Dangerous selfish genes: new study

Research published by the Stowers Institute for Medical Research includes important insights into how a dangerous selfish gene works and survives.

According to the authors of the work, research on selfish genes could one day be used to fight diseases, especially those that can be transmitted between insects, animals and humans.

These genes are described by researchers as “parasitic”.

Selfish gene elements are sequences of nucleotides, which are part of the building blocks of deoxyribonucleic acid (DNA) or ribonucleic acid (RNA) that replicate in the genome.

Although tiny, these genomes are capable of killing an organism, the researchers say.

POISONS AND ANTIDOTES

The study published last week builds on previous research on a driver gene found in yeast, a sort of selfish gene that can replicate at higher rates than most other genes, but provides no benefit to the organism.

Called “wtf4”, this gene is capable of producing a toxic protein that can destroy all offspring.

For a given parent’s cellular chromosome pair, “drive” is only achieved when wtf4 is only on one chromosome.

As a result, there is only rescue of offspring that inherit the “drive” allele. its allele is one of two or more versions of the DNA sequence at a given genomic location, through the administration of a dose of a similar protein that actually neutralizes the poison, called an ‘antidote’.

In simpler terms, these genes are capable of poisoning the surrounding offspring in such a way that only those who are similar can survive.

NEW DISCOVERIES

This new study, published in PLoS Genetics, discovered how the same selfish gene uses this poison-antidote strategy to facilitate its own function, as well as its long-term evolution.

What the US-based researchers found is that differences in the timing of the generation of venom and antidote proteins, and their unique distribution patterns in spore development are integral to the drive process.

The study involved yeast, not humans or animals, but these spores are reproductive cells that would be the equivalent of an egg or sperm.

The researchers developed a model to further examine how the poison works to kill the spore, and their results showed that toxic proteins clump together, potentially disrupting the proper folding of other proteins essential to cell function.

Notably, since the wtf4 gene carries both the position and the antidote, the antidote is so similar in shape that it clusters with the poison.

The antidote, however, has an extra part that the researchers reported, which appears to isolate the poison-antidote clusters by directing them to the vacuole, the cell’s trash equivalent.

Researchers looked at the beginning of the spore formation process to find out how selfish genes act during the reproductive process and found that the toxic protein was present in all developing spores, as well as the sac around them, where it was only visible at low concentration.

As development progressed, the antidote was enhanced in spores that had inherited wtf4 from the parent yeast cell.

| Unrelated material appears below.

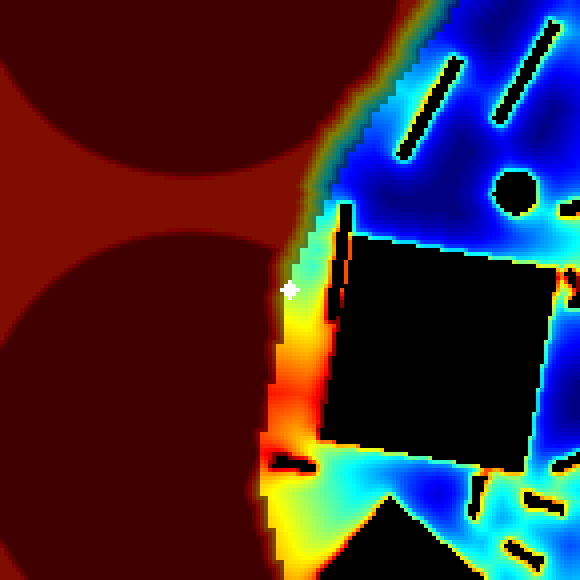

Through this examination, the researchers discovered that spores that inherited the driver gene created more antidote proteins inside the spore to counter the poison, thereby ensuring their survival.

HOW THE RESEARCH CAN BE USED

This deeper understanding of this poison-antidote strategy is important for scientists studying similar fields, such as those designing synthetic drive systems for pathogenic pest control, such as ways to eradicate harmful pests. .

Better knowledge of these dynamics could lead to an end to pest populations that harm crops, or even humans, in the case of vector-borne diseases, which are diseases caused by viruses, bacteria or parasites transmitted to humans by animals or insects. .

“It’s quite dangerous for a genome to encode a protein that has the ability to kill the organism,” Stowers associate researcher SaraH Zanders, Ph.D., said in the study’s press release. “However, understanding the biology of these selfish elements could help us build synthetic engines to alter natural populations.”

Another example, from former predoctoral researcher Nicole Nuckolls, involved a specific pest.

“If we could manipulate these DNA parasites to express them in mosquitoes and cause them to kill, that could be a way to control pest species,” Nuckolls said.